The Hofstra football dilemma is another example of college athletics providing a life lesson. At some point in your career, you will be inherited by a new boss who wants to put his or its own stamp on the company. Perhaps the new boss man will decide you’re a building block. More likely, he or it will want his or its own people in there and either outright fire you or make things so difficult you have no choice but to leave. They say it’s not personal, and of course you take it personally, and the fact it occurs every day in every state in every walk of life doesn’t diminish the upheaval it causes. But that’s life.

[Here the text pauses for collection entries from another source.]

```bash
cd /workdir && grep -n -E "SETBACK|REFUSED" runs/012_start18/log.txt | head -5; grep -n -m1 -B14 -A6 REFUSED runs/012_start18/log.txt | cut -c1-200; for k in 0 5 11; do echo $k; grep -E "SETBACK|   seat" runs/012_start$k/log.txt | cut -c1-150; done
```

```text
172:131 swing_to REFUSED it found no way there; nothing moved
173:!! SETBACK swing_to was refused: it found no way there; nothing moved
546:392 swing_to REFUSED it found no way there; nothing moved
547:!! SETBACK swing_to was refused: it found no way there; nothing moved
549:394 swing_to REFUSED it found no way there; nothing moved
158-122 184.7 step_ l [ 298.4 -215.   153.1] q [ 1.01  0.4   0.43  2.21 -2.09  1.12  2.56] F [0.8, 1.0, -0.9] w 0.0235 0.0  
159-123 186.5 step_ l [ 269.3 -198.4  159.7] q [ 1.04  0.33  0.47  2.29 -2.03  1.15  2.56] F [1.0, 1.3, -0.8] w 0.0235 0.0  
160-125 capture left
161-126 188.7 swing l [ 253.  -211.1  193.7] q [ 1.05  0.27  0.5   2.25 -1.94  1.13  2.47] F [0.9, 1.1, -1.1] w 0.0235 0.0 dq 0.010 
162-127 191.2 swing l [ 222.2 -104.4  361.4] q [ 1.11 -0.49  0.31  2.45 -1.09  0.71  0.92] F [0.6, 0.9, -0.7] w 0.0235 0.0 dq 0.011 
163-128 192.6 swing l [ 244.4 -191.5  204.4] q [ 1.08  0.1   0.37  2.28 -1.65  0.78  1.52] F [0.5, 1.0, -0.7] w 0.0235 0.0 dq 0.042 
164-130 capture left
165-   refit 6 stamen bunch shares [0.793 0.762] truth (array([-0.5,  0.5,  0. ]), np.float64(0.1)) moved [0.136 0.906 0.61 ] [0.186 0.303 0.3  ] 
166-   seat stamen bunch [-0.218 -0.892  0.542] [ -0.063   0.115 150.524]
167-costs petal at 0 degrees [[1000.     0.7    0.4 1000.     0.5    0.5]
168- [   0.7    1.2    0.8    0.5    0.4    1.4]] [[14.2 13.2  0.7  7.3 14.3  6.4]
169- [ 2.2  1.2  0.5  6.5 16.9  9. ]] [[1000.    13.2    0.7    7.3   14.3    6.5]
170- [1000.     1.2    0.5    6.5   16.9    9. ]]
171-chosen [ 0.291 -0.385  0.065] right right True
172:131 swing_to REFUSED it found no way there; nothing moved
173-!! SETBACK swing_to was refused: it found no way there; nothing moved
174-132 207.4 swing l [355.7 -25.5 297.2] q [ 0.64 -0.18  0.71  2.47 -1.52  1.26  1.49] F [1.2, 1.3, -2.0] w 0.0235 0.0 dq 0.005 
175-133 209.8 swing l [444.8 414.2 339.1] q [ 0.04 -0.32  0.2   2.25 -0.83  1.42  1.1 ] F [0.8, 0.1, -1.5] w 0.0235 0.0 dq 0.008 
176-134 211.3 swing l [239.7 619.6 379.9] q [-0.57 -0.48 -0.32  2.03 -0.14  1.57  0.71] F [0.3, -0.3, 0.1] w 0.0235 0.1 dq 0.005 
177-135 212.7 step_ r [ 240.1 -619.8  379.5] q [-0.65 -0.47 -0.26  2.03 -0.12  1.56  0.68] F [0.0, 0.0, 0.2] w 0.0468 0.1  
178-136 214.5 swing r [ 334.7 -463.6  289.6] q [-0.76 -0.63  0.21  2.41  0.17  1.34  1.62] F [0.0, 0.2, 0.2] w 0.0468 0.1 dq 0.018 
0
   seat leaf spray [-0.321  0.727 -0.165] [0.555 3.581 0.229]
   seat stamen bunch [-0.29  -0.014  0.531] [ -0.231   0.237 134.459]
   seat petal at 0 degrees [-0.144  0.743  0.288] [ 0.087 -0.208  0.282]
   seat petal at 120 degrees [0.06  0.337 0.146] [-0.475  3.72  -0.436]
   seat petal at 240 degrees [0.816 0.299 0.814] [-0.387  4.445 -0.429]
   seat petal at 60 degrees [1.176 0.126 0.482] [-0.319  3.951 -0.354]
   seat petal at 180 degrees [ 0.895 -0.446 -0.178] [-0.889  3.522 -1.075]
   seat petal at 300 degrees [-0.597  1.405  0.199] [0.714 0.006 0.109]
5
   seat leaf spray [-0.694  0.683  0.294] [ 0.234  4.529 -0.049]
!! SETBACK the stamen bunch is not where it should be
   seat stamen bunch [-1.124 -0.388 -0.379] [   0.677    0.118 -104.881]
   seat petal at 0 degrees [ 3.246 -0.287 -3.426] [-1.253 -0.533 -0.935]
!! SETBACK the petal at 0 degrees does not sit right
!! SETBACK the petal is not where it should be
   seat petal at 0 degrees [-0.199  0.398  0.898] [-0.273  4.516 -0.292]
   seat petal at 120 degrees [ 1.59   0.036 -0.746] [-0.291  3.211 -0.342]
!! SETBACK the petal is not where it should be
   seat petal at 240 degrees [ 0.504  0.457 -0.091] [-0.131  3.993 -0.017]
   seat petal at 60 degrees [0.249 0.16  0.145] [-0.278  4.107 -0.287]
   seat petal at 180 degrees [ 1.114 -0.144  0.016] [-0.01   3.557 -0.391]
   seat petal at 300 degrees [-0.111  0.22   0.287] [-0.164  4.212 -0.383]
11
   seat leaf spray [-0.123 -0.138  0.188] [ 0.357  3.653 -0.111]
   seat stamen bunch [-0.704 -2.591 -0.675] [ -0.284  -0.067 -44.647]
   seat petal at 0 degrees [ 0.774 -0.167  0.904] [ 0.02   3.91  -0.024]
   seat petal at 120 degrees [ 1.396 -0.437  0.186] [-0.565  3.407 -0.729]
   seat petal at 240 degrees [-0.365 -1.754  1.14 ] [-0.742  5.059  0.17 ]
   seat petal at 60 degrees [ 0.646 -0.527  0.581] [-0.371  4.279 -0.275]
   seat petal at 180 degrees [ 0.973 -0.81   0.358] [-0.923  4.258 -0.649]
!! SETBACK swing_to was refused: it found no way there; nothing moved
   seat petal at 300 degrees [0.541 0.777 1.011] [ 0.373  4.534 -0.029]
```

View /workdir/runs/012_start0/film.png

And that’s what’s happening here. There are no bad guys. Just an administration that wouldn’t have had the football team in mind when it leaped to the CAA.

Now, for the betterment of everyone involved—the players, the coaches, the conference and yes, even the fans—it’s time to find a solution, one that I certainly hope still includes football at the non-scholarship level. No longer mingling with the Richmonds and Delawares and Montanas of the world will be a difficult pill to swallow for those who took—wait for it—pride in the rise of the football program, but past glory isn’t getting these Dutchmen anywhere nor is it resonating with those currently in charge.

Perhaps, in these toxic economic times, Hofstra will be far from the only I-AA school to deemphasize the program, and maybe those schools can compete in an NIT-like tournament to determine a champion of the new division. Or maybe the non-scholarship league we envisioned in May will not only form but eventually earn an automatic bid to the I-AA tournament, where the conference champion will have an opportunity to make a Colgate-type run.

There can still be football at Hofstra, and the pageantry of I-AA football can still be enjoyed by those who are aware of it. But the journey that began 15 years ago is coming to an end. And quite frankly, the sooner it happens, the better.